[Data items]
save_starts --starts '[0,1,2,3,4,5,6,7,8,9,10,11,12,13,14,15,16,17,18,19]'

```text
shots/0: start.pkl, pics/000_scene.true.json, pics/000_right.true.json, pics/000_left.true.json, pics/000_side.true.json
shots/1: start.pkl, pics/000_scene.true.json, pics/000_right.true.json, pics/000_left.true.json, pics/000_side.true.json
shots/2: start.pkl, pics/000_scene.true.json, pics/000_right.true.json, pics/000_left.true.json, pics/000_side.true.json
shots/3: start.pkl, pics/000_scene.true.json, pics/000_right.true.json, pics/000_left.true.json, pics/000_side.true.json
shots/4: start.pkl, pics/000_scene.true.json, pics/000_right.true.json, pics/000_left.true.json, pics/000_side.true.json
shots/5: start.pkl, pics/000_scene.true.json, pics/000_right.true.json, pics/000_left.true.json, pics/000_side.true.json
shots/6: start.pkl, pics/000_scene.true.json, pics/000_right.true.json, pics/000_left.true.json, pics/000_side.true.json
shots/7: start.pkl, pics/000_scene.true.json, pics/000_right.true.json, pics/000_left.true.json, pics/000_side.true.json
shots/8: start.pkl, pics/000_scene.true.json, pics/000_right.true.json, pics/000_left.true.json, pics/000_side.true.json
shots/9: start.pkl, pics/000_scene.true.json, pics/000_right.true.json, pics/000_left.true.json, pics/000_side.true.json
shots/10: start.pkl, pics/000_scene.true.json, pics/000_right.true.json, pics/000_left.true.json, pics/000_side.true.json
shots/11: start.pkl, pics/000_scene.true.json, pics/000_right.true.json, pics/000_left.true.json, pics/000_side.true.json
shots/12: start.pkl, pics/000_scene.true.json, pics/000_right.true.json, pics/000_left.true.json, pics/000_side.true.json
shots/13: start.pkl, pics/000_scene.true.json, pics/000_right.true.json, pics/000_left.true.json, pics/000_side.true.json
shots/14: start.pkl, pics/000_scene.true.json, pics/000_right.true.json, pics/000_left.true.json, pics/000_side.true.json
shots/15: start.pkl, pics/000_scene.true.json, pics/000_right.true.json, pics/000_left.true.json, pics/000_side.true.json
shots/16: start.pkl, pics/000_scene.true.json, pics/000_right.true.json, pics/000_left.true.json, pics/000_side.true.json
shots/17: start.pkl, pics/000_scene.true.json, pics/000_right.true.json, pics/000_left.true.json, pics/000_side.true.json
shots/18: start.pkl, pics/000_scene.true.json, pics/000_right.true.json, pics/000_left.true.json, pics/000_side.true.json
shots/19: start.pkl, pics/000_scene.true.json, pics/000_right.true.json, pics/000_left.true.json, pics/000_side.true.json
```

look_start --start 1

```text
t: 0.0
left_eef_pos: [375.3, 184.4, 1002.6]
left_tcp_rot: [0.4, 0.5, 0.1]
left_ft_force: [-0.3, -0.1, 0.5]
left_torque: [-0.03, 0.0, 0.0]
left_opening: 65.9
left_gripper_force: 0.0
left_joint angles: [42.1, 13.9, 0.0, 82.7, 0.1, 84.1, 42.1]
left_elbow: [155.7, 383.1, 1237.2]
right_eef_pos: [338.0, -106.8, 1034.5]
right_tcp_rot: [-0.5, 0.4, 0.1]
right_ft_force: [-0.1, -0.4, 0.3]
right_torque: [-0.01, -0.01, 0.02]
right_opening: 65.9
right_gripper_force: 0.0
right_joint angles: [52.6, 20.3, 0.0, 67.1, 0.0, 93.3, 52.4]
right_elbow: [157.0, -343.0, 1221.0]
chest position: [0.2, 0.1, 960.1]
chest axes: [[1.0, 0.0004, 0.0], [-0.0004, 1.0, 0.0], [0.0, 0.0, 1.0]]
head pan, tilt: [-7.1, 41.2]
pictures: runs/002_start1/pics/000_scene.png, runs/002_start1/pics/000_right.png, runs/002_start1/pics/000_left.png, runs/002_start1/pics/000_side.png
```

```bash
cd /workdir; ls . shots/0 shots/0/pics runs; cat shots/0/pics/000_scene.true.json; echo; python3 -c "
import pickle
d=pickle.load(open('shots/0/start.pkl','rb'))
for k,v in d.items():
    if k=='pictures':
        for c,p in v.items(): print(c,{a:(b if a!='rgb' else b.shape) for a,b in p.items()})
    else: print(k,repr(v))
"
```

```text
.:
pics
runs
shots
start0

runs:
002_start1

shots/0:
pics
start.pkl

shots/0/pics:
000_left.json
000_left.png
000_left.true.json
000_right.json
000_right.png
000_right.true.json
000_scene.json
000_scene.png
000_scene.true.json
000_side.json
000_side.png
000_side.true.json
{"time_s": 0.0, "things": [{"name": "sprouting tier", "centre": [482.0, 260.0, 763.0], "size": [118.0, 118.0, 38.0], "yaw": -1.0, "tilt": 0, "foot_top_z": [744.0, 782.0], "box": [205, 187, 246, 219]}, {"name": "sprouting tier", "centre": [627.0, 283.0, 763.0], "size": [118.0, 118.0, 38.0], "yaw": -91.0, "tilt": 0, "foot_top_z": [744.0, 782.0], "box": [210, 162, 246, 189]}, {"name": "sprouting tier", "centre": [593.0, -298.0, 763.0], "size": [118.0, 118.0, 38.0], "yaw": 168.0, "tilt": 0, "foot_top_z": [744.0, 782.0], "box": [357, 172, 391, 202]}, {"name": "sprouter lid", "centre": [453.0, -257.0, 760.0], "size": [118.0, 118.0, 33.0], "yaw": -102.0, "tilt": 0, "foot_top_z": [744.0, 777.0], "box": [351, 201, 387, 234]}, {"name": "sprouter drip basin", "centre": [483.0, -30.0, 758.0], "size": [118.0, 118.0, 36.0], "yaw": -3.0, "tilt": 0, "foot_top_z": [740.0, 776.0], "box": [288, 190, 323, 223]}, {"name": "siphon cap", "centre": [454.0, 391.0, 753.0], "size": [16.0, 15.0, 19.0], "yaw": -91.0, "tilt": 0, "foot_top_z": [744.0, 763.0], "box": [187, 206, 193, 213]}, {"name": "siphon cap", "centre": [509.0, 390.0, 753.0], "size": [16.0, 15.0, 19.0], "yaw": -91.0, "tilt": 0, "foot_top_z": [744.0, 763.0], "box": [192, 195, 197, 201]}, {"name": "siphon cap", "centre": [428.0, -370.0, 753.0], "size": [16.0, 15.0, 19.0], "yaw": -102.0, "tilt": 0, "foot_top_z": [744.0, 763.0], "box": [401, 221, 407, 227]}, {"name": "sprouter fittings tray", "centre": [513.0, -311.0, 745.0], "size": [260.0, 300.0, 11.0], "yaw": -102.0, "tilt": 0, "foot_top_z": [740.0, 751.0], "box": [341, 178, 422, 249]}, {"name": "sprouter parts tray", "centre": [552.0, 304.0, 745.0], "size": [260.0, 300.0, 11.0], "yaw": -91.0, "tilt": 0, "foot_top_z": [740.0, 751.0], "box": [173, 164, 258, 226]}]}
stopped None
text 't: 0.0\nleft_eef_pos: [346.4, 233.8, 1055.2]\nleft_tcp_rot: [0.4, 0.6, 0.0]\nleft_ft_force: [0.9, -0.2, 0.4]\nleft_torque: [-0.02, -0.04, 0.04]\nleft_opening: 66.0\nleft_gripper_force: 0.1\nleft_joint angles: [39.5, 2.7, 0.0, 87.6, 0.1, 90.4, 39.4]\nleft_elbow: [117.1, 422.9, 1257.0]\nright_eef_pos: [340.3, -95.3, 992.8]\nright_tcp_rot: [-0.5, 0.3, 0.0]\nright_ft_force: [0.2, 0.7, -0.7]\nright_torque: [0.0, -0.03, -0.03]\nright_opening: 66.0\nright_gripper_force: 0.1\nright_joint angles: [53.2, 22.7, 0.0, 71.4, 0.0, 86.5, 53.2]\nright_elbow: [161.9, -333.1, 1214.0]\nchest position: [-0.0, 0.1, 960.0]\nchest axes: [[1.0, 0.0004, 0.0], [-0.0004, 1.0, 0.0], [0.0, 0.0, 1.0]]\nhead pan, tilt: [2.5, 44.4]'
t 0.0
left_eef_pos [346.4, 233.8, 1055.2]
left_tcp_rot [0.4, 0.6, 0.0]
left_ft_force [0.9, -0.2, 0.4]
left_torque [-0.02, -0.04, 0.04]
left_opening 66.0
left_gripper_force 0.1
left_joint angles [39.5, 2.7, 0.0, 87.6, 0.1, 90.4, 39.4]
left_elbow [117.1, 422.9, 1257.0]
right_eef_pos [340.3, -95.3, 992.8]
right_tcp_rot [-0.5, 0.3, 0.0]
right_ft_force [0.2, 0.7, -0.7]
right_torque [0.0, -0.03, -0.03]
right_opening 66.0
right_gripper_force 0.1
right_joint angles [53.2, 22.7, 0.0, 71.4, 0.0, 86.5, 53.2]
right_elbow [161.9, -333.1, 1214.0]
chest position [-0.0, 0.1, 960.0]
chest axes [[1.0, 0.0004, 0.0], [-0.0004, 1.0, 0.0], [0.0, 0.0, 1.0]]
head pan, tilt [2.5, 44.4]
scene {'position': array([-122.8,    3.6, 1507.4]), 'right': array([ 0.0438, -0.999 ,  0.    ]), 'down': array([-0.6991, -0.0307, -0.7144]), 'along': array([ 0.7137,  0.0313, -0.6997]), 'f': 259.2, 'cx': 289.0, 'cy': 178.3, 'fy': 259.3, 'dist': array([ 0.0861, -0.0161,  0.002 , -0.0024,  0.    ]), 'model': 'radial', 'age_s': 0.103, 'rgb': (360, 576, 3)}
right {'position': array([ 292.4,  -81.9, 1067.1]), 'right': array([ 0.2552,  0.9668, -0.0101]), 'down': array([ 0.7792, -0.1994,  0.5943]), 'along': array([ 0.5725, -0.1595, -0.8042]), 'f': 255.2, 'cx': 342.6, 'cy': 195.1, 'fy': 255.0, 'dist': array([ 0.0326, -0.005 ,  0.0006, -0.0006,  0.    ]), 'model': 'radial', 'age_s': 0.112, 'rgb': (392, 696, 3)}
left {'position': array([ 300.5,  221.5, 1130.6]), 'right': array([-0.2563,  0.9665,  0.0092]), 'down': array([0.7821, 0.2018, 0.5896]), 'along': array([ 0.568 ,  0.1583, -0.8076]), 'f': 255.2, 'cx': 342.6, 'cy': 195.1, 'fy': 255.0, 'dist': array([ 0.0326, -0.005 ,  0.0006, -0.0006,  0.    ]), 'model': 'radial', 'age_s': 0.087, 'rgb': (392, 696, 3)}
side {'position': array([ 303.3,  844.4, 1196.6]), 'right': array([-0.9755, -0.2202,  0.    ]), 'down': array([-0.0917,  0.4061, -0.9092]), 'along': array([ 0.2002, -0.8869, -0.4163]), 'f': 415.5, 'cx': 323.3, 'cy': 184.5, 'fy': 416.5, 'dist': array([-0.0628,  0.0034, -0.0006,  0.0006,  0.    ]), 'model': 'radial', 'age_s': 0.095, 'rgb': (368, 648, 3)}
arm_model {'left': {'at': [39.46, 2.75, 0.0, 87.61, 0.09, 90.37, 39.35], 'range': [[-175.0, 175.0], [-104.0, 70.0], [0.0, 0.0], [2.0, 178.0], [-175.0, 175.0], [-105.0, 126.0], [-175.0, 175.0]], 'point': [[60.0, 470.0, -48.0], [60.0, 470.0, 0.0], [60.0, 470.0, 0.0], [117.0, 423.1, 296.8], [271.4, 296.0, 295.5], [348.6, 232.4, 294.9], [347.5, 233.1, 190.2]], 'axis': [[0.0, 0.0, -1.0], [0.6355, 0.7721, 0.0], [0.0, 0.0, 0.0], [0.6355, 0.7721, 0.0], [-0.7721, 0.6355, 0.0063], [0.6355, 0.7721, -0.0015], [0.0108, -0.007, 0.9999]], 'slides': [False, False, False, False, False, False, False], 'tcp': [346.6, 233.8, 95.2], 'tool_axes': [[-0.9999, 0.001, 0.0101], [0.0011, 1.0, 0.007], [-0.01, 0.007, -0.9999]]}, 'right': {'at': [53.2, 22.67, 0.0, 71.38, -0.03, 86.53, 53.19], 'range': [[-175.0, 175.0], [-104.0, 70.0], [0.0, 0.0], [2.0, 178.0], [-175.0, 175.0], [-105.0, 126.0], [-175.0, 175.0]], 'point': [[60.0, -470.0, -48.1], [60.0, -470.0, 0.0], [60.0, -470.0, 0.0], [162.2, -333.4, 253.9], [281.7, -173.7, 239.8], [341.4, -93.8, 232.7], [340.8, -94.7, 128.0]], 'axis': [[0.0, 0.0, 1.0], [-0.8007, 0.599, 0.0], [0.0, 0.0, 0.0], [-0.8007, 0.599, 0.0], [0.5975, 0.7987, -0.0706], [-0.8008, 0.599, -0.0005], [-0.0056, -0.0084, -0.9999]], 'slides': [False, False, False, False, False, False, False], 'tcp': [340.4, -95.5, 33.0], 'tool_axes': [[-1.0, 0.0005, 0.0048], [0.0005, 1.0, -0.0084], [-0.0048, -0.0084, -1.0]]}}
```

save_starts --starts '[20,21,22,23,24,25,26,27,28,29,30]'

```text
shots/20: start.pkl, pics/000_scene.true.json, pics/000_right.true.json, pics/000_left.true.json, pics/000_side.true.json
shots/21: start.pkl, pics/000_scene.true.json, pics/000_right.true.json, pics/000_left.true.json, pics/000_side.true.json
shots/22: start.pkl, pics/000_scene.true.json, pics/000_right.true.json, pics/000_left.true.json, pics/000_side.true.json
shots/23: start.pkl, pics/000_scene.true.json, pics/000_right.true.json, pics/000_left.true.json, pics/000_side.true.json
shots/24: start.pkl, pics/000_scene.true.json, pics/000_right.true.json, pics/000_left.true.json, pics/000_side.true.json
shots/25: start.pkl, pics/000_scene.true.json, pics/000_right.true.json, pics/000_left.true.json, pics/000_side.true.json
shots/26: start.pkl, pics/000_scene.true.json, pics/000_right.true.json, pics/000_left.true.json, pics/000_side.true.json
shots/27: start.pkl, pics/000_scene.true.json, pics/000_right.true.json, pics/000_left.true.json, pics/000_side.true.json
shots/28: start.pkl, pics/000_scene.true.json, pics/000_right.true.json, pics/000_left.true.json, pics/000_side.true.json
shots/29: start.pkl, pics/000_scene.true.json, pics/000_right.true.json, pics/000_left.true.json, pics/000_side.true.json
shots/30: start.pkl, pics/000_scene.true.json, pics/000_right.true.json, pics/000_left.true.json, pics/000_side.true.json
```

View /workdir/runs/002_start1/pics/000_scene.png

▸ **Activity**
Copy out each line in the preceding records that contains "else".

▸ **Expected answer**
        for c,p in v.items(): print(c,{a:(b if a!='rgb' else b.shape) for a,b in p.items()})
    else: print(k,repr(v))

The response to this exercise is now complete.